Matthäus Prätorius (Matthaeus Praetorius, Matas Pretorijus; c. 1635) was a Protestant pastor in the Duchy of Prussia and later a Roman Catholic priest in the Polish–Lithuanian Commonwealth. He is best known as the author of Deliciae Prussicae, oder Preussische Schaubühne (Prussian Delights, or Prussian Theater), a historical and ethnographic work about Old Prussia. By focusing on cultural history, this large two-volume work provides an independent and original outlook on Prussian culture and history. The work includes examples of the customs and folklore of the locals which modern researchers particularly value. Deliciae Prussicae has not been published. In 1998, the Lithuanian Institute of History began publishing the full work in original German and Lithuanian translation.

==Biography==
===Early life and education===
The date of birth of Prätorius is unknown but is estimated to be c. 1635. It is believed that he was born in Memel (Klaipėda) as his father was a deacon in Memel and later in life he signed some of his works as Memelensis Borussus (Prussian from Memel). Praetorius (from Latin praetor) was commonly adopted as a surname by educated Germans. According to Daniel Heinrich Arnoldt, Prätorius' father was from Schwedt in Brandenburg while Prätorius claimed to be a descendant of Jonas Bretkūnas (their exact relationship is unknown, but likely Bretkūnas was maternal great-grandfather). He probably grew up speaking both German and Lithuanian, which helped him when preaching to the ethnic Lithuanians in Ducal Prussia.

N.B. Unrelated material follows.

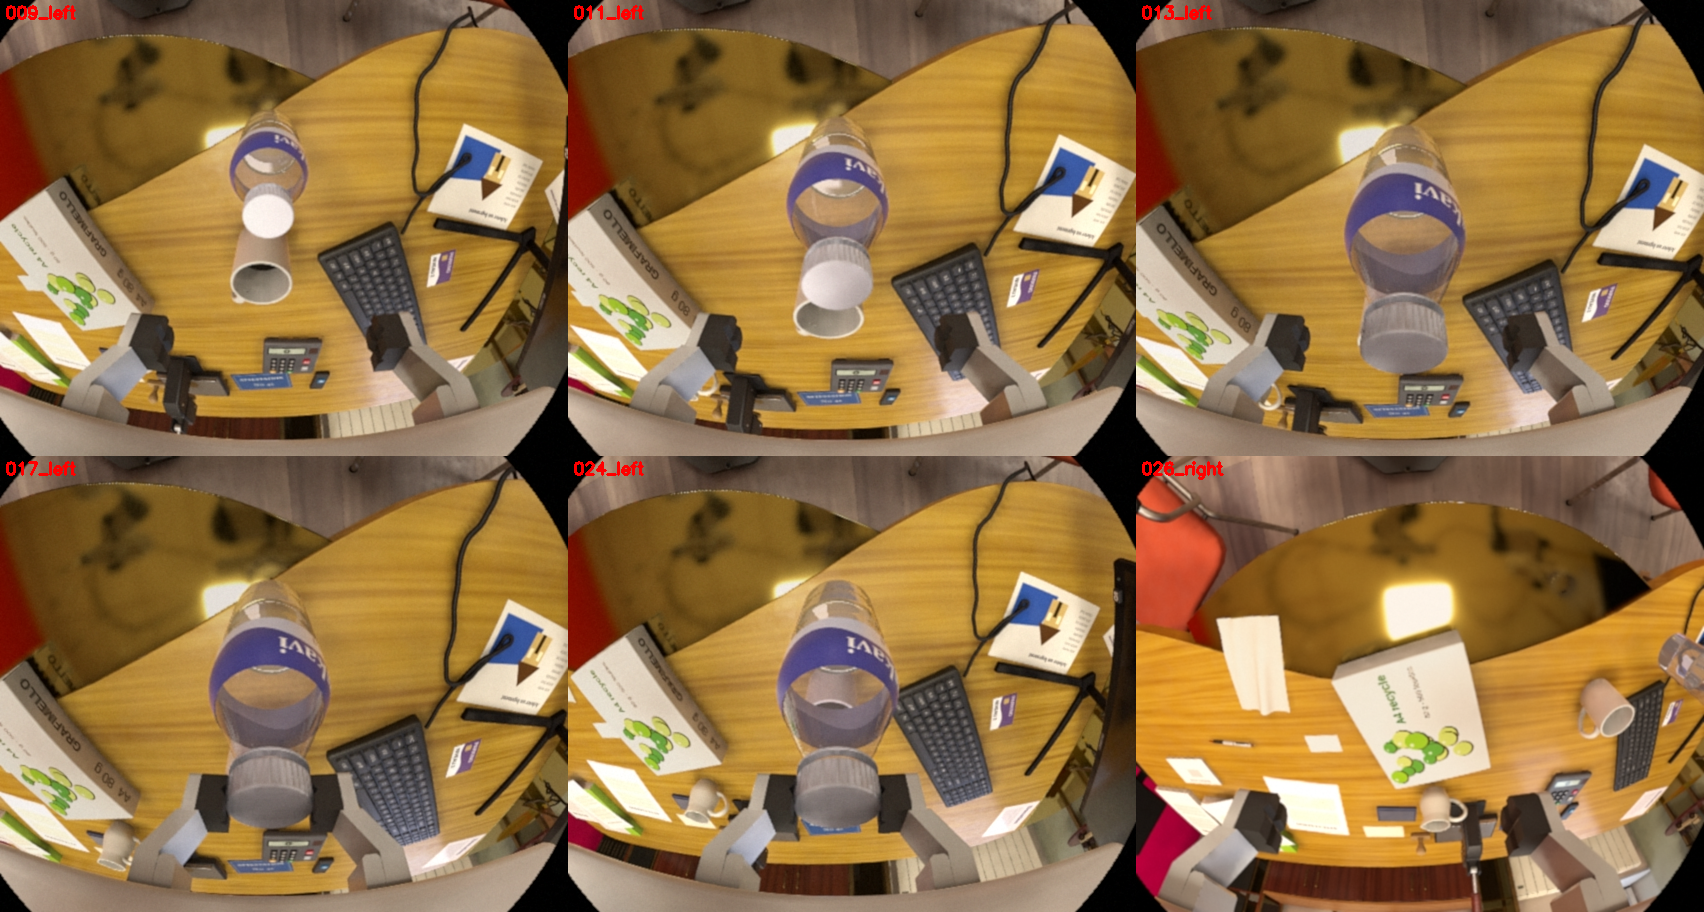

With two older brothers, Prätorius enrolled at the University of Königsberg in 1650 but was likely too young as he re-enrolled in April 1654. In 1657, he transferred to the University of Rostock where he received a master's in free arts and philosophy in June 1660. He defended his master's in philosophy at the University of Königsberg in 1661.

===Lutheran pastor===
After his studies, Prätorius returned to Memel. For about three years he worked as an assistant to pastor Johann Lehman and served the Lithuanian-speaking population of villages on the Curonian Spit and near the Curonian Lagoon. In 1663 or 1664, Prätorius moved to Niebudszen where he was a Lutheran pastor for twenty years. It was a mid-sized parish and the majority of the population was Lithuanian speaking (Prätorius referred to them as Nadruvians).

Prätorius' relationship with his ecclesiastical superiors was tense. Already in 1670–1671, there were unknown complaints against Prätorius investigated by a committee of local officials and clergy. In 1673, there were financial complaints and the consistory of Sambia fined Prätorius and threatened to defrock him. However, Prätorius appealed and the case dragged on until 1682. This case, as well as criticism of his historical work by Christoph Hartknoch, meant that Prätorius could not get a job in Königsberg (where he could use libraries and archives for his research) or find a patron to finance his research.

There is evidence that by the early 1680s, Prätorius questioned the truth of Protestantism. In 1683, he started writing a work on a union between Protestant and Catholic churches. In May 1684, Prätorius left his wife and debts in Niebudszen and moved to the Catholic Oliwa Abbey near Danzig. He later obtained official divorce. Catalyst for this move might have been a personal tragedy. A 19th-century priest who worked in Niebudszen recorded a local rumour that Prätorius' daughter killed herself because she was pregnant out of wedlock.

===Catholic priest===
In Oliwa, Prätorius became a royal historiographer of John III Sobieski, King of Poland and Grand Duke of Lithuania. He wrote several panegyrics, the first of which was Scutum Regium (Royal Shield) about the Sobieski's victory in the Battle of Vienna in 1683. However, his writing career was not profitable and did not last long and by 1687 he returned to preaching. He briefly worked as a Catholic priest in Brodnica, Wejherowo, Starogard Gdański, Góra. He settled more permanently in Wejherowo which the king owned. In 1701, Prätorius wrote a letter protesting the use of torture to extract a confession from a woman accused of witchcraft.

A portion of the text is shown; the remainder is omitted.